RSD/CRSP may cause Occipital Neuralgia requiring innovative and costly approaches to treatment for pain relief due to its unique nature.
Most of the feeling in the back and top of the head is transmitted to the brain by the two greater occipital nerves. There is one nerve on each side of the head. Emerging from between bones of the spine in the upper neck, the two occipital nerves make their way through muscles at the back of the head and into the scalp. They sometimes reach nearly as far forward as the forehead, but do not cover the face or the area near the ears; other nerves supply these regions.
Irritation of one these nerves anywhere along their course can cause a shooting, zapping, electric, or tingling pain very similar to that of trigeminal neuralgia, only with symptoms located on one side of the scalp rather than in the face. Sometimes the pain can also seem to shoot forward (“radiate”) toward one eye. In some patients the scalp becomes extremely sensitive to even the lightest touch, making washing the hair or lying on a pillow nearly impossible. In other patients there may be numbness in the affected area. The region where the nerves enter the scalp may be extremely tender.

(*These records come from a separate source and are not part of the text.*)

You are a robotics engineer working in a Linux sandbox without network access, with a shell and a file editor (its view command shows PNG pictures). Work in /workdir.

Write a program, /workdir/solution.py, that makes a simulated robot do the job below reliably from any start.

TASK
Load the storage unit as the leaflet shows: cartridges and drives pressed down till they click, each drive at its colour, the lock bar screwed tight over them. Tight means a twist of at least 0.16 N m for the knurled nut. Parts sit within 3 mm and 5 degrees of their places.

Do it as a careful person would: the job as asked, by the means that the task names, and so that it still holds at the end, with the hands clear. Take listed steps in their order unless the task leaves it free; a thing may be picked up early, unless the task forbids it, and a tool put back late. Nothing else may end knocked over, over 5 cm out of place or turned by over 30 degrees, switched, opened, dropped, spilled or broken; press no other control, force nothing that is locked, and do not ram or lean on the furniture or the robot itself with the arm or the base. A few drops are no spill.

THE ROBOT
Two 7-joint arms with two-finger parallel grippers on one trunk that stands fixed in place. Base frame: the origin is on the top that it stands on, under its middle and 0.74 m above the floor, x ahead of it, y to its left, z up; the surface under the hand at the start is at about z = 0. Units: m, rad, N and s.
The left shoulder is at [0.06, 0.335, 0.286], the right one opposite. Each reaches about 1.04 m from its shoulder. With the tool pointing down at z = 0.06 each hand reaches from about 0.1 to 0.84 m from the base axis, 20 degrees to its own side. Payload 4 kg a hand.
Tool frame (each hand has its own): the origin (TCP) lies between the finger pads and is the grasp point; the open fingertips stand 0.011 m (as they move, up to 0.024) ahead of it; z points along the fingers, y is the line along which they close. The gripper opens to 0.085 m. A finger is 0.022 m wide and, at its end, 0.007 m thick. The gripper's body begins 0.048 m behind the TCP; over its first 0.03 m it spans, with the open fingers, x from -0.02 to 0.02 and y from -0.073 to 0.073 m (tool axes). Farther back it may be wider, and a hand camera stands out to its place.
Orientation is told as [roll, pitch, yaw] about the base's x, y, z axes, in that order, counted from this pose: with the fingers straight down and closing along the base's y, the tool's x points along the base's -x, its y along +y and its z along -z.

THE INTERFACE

Occiptal Neuralgia may occur spontaneously, or as the result of a pinched nerve root in the neck (from arthritis, for example), or as the result of prior injury or surgery to the scalp or skull. Sometimes “tight” muscles at the back of the head can entrap the nerves.
The pain is caused by irritation or injury to the nerves, which can be the result of trauma to the back of the head, pinching of the nerves by overly tight neck muscles, compression of the nerve as it leaves the spine due to osteoarthritis, or tumors or other types of lesions in the neck. Localized inflammation or infection, gout, diabetes, blood vessel inflammation (vasculitis), and frequent lengthy periods of keeping the head in a downward and forward position are also associated with occipital neuralgia. In many cases, however, no cause can be found. A positive response (relief from pain) after an anesthetic nerve block will confirm the diagnosis.
Occipital neuralgia can be diagnosed—and temporarily treated—by an occipital nerve block. For patients who do well with this temporary “deadening” of the nerve, a more permanent procedure may be a good option. These treatments include cutting the nerve surgically, “burning” the nerve with a radio-wave probe, or eliminating the nerve with a small dose of an injected toxin.
Obviously any procedure that deadens the nerve permanently is likely to leave some degree of permanent numbness in the scalp. A few patients may do well with procedures that “spare” the affected occipital nerve—a surgeon could decompress the nerve by removing any impinging muscles or scar tissue, or a pain specialist could implant an occipital nerve stimulator, a pacemaker-like device that stimulates the nerve with electricity resulting in tingling rather than pain.